Now, to employ some tricky logic. One of R3C1-2L1 must be unshaded, or else we make a 2x2 (R3C(1-2)L(1-2)). Either the 3 extends south, or the 6 gets there, but the 6 would exhaust all of its length doing so. (west, west, up, up, north, say.) That would leave R(2-3)C4L3 unattended (The 4-clue requires 5 to get there; other clues are more hopeless). So the 6 must care for that (we can't immediately mark R3C4L3 as unshaded, because we could conceivably satisfy it by first going down, north, north, up). But we can declare that 3 must go south, south.
Fill adjacents, then note that R2C3L1 must be unshaded to avoid a 2x2. That completes the 4-clue...
Fill those adjacents, note that R1C1L3 must also be unshaded to avoid 2x2's, which completes the R2C1L4 3 clue...
And fill yet more adjacents. Whew.
Now we should look at layer 2's R4C(1-2). One of these must be unshaded, and it must be satisfied by the 6-clue. It must hit R4C2L2 first, so let's path that.
Actually the 3-clue in R3C4L1 is pretty trapped and has only one way to resolve so let's do that.
Fill adjacents. R2C3L4 is too far from the 6-clue now, as it's already size 4. So it completes the size 3 region as follows:
Nothing can reach R1C4L4. Let's shade it.

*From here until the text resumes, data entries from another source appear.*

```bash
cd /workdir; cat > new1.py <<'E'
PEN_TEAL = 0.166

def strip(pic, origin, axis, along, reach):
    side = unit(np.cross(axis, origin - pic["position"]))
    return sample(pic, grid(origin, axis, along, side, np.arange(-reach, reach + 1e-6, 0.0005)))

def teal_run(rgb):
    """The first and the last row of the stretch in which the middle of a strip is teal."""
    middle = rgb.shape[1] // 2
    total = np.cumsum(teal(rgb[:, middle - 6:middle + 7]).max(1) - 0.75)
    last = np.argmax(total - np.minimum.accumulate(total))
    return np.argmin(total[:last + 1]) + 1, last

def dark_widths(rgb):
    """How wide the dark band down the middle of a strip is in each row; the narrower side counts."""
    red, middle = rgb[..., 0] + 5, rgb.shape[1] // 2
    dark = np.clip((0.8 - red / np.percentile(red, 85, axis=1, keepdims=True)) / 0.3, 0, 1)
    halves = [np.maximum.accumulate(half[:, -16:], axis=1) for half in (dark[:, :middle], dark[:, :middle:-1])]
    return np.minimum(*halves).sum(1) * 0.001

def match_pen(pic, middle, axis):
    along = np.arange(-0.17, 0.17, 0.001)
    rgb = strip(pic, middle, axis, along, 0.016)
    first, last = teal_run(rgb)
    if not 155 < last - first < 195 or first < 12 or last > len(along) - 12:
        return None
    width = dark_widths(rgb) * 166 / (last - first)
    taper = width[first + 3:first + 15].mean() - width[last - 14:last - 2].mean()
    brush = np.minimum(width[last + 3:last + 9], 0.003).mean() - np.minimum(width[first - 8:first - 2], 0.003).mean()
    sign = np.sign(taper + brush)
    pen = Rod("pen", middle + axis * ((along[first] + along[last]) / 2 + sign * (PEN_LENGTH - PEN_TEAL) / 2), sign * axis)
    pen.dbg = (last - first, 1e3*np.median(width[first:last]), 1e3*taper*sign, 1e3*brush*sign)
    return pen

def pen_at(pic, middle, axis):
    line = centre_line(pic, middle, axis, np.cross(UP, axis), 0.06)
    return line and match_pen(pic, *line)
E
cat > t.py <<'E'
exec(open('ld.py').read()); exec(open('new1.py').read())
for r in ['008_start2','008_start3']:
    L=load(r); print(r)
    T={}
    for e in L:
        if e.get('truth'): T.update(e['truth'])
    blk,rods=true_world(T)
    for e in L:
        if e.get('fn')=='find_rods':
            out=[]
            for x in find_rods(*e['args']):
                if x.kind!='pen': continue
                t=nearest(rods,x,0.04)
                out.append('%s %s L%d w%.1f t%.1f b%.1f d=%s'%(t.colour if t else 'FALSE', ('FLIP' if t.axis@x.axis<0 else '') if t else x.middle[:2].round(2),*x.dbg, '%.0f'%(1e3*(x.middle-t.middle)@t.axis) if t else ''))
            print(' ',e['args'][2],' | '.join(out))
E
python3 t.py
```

That means R2C4L3 must be unshaded to avoid another 2x2 (R(1-2)C4L(3-4)) and that completes the 6-clue. We're done!
Puzzle 3 full solution
Let's do the spacing deductions again, and fill out all of the 1's.
We use another 2D nurikabe deduction that often appears with 2's - if a 2-clue only has two places to expand, then the diagonally adjacent square that is adjacent to both of these places is shaded. Otherwise the 2-clue is trapped to either being a 1 or 3+ clue. This shades R2C3L4, since the 2-clue only has 2 places to go now.
R1C1L1's 5 cannot go down at all! This finishes the 5-clue.
And fill adjacents.
Both the 9 clue and above it R1C4L1 must go south to escape. R4C1L1 must go east to escape. This also shades R2C3L2.
Now R3C2L2 must be unshaded to avoid the 2x2 in R(3-4)C2L(1-2). That completes that 2-clue, and fill adjacents.
The 5-clue in R3C3L1 must go down at some point. The only accessible place is R4C4L2.
After shading in R4C3L2, R4C4L3 (both blocked by the 2-clue in R4C3L3), and R3L4C2 (blocked by the 9-clue), this completes the 5-clue.
9-clue must go down. This allows us to fill R2C4L4 (blocked by the 2-clue in R1C4L4)...
...which resolves the 2-clue that way.
The 9-clue must keep going down, however. Only place to do that is via R3C4L4.
Thus R4C4L3 must escape down, west.
9-clue continues westward.
Shade R3C3L3; that resolves the last 2-clue.
R4C3L4 must keep escaping west, west.
R2C3L3 belongs to the 9-clue or else R(2-3)C(2-3)L3 is a 2x2 shaded
R2C3L4 escapes west...
Then the 9-clue escapes west, completing it. Fill adjacents...
Everything else goes to the 4-clue. We're done!